In recent weeks, there has been much concern over the direction of inflation in the economy and the implications for monetary policy. Last week, when the Monetary Policy Committee kept interest rates unchanged, the RBI pegged inflation at 5.1 per cent for the year, up from its earlier assessment of 4.6 per cent. For the first quarter, it had projected 4.2 per cent. The latest data from the National Statistics Office show that while retail inflation edged slightly upwards to 3.93 per cent in May, from 3.48 per cent in April, it was marginally lower than expectations. This also puts inflation in the quarter so far at 3.7 per cent, slightly lower than the central bank’s expectation. Food inflation rose to 4.78 per cent, up from 4.2 per cent the month before, with tomatoes and ginger seeing a sharp surge. With weak rainfall delaying kharif planting, the outlook in this category is uncertain. In the non-food category, the rise in energy prices at the retail level (petrol, diesel, commercial LPG cylinders) seems to be reflecting in transportation — of goods and personal vehicles — and restaurants. Energy price adjustments are continuing — recently, domestic LPG prices were raised by Rs 29. Prices of other key inputs are expected to continue feeding inflationary pressures, while supply-chain and energy disruptions pose upside risks. Household inflation expectations are also firming up, with three-month and one-year-ahead expectations rising by 80 basis points and 50 basis points respectively. The global environment continues to be in flux. On Thursday, the European Central Bank raised interest rates by 25 basis points amid concerns that the energy shock is beginning to spill over into the larger economy. Other central banks — the US Federal Reserve and the Bank of England — are scheduled to hold meetings next week. In the US, consumer prices rose at an annual rate of 4.2 per cent, complicating matters for the new Fed chair. The  MPC’s next meeting will be in August. By then, there will probably be some indication of the flows being mopped up through the FCNR (B) route. Another month of price data will also be available, and there will be some clarity over the underlying growth momentum. These will shape the MPC’s decision.

Key GK Takeaways for CLAT
  • 1On the institutional-governance front, the Monetary Policy Committee was created by the Finance Act, 2016, which amended the Reserve Bank of India Act, 1934, and is the statutory body that sets the policy repo rate. The six-member committee has three RBI members, including the Governor as chair with a casting vote, and three external members appointed by the Centre. Its legal mandate is to keep Consumer Price Index inflation at four per cent within a tolerance band of plus or minus two per cent.

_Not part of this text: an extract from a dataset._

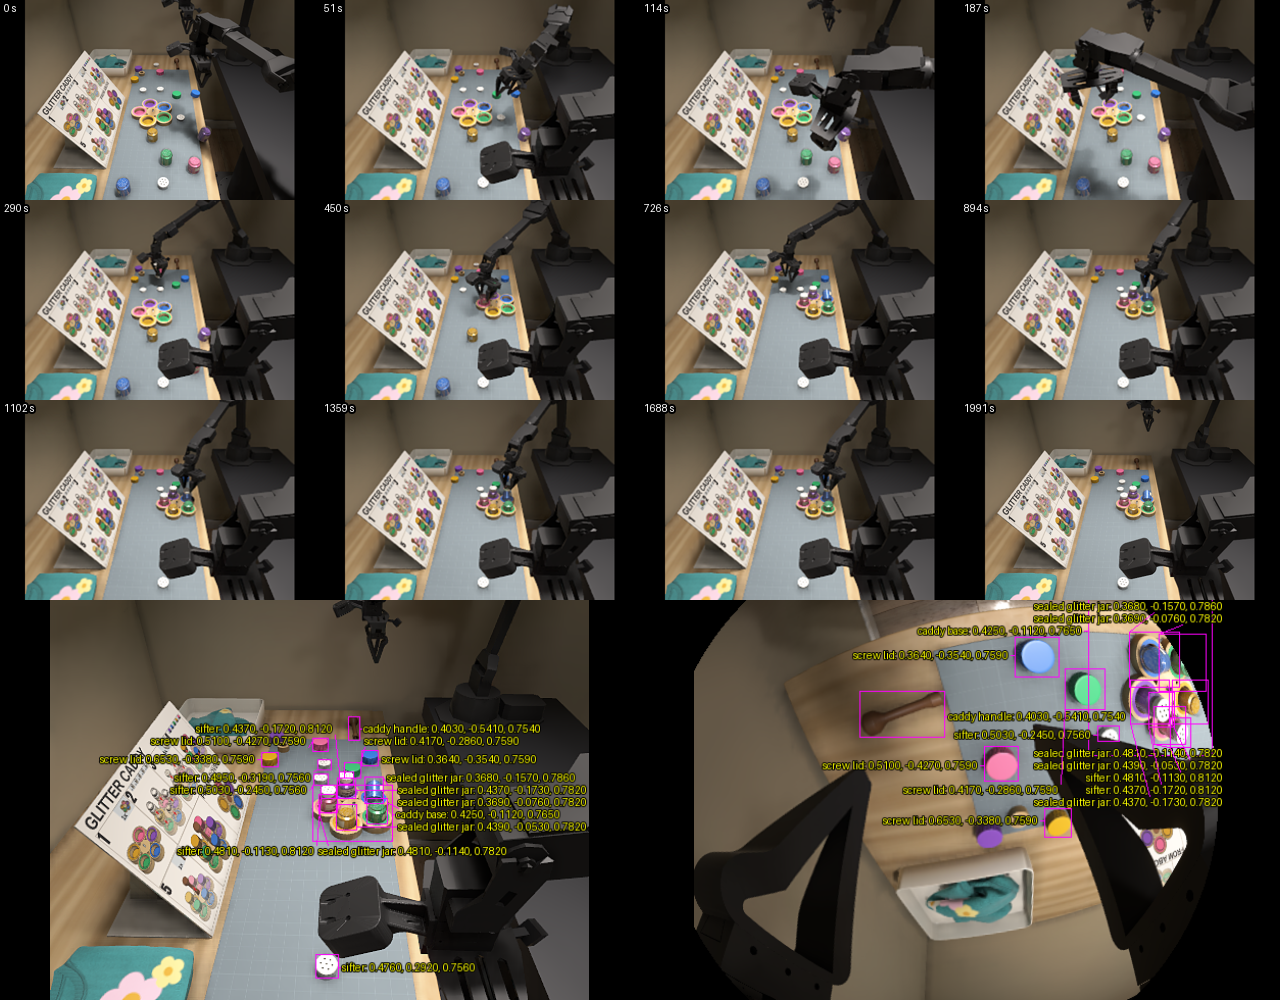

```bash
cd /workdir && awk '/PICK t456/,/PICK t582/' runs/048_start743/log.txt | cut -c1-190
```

  • 2On the domestic-policy and global front, the editorial situates India's inflation within a synchronised tightening by major central banks, including the European Central Bank, the United States Federal Reserve and the Bank of England. Imported inflation through crude oil and a depreciating rupee links domestic prices to global energy markets and geopolitical shocks. India's flexible inflation-targeting framework, adopted in 2016 on the recommendation of the Urjit Patel Committee, anchors expectations even as external conditions remain in flux.
  • 3Legally and procedurally, the RBI's inflation-targeting mandate is enshrined in Section 45ZA of the amended RBI Act, and if average inflation breaches the two-to-six per cent band for three consecutive quarters, the central bank must submit a written report to the government explaining the failure. The FCNR (B) deposit route the editorial mentions, governed by the Foreign Exchange Management Act, 1999, allows banks to mobilise foreign-currency deposits from non-resident Indians, influencing liquidity and the exchange rate.
  • 4Economically, the editorial offers precise numbers: headline retail inflation at 3.93 per cent in May against 3.48 per cent in April, food inflation at 4.78 per cent, and the RBI's full-year projection lifted to 5.1 per cent from 4.6 per cent. Household one-year-ahead inflation expectations firmed by 50 basis points and three-month expectations by 80 basis points. With the four per cent target, real interest rates remain modestly positive, giving the committee limited room before growth concerns force a rate cut.